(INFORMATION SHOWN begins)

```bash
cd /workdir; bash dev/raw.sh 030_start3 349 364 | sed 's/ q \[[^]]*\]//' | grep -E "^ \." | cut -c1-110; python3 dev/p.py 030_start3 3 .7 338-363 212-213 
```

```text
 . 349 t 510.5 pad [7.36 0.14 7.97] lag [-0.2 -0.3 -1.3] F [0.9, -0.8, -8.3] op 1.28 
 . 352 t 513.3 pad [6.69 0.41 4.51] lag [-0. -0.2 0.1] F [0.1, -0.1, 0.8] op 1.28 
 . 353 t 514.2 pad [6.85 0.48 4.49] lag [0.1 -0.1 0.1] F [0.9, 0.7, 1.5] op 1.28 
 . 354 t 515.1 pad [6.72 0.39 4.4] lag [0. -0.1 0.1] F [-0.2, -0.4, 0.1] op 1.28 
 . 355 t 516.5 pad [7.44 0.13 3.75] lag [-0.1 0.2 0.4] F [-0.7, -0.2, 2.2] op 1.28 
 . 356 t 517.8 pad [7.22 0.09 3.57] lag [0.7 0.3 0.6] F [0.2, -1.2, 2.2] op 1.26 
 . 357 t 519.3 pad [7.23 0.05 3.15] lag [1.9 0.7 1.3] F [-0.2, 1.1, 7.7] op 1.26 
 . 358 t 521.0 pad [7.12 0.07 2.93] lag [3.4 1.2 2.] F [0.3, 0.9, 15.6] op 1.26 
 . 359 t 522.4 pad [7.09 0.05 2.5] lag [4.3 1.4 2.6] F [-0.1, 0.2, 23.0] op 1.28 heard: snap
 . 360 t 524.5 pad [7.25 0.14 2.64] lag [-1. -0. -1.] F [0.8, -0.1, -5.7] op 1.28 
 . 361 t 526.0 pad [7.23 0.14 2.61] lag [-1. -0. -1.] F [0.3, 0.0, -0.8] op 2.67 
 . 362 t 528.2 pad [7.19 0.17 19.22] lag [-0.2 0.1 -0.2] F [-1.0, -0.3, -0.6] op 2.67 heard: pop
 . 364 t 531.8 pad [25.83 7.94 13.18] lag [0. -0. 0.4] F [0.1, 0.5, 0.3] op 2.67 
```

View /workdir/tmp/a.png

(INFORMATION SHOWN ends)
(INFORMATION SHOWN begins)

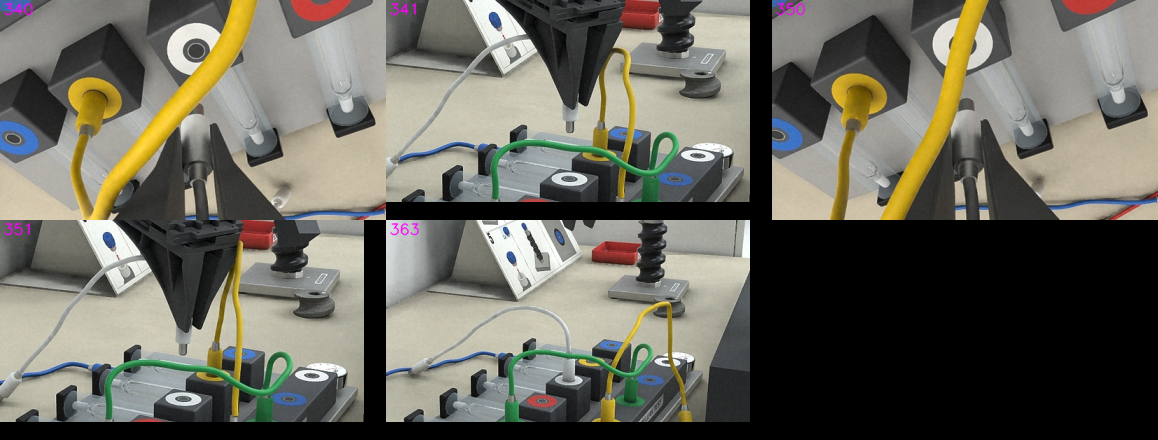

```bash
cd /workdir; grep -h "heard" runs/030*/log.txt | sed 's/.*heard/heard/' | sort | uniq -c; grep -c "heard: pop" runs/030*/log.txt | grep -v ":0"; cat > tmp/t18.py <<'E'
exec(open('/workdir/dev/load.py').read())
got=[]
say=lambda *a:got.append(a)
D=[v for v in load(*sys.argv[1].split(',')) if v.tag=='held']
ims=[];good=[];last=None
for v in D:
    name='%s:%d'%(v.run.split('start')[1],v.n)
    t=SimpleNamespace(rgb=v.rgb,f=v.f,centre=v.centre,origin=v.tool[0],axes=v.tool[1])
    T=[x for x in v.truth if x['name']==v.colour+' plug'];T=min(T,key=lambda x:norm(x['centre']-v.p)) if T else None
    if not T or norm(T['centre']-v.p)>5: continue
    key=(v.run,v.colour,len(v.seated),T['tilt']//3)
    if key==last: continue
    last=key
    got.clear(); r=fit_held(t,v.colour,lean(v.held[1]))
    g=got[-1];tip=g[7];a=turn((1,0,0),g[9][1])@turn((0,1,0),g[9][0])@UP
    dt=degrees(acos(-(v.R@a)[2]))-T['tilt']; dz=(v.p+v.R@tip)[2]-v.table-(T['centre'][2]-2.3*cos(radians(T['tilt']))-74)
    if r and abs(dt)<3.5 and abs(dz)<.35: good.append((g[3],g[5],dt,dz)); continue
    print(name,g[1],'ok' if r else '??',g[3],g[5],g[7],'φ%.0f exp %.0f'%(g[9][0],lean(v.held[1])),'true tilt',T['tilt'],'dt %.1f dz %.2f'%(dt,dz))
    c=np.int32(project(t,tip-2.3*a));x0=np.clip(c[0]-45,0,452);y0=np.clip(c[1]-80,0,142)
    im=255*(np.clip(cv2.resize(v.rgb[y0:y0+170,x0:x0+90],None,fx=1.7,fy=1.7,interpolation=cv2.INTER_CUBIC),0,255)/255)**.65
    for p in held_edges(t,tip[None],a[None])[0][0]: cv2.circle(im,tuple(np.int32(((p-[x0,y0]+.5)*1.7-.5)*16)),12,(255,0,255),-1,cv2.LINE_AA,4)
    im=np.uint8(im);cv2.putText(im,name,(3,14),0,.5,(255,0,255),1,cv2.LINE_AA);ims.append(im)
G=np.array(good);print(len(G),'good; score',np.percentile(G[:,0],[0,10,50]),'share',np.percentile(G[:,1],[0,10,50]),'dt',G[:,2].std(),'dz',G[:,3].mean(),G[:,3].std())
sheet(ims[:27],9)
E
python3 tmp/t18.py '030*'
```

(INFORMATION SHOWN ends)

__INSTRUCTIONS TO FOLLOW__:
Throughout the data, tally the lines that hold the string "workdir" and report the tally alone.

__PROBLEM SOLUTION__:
4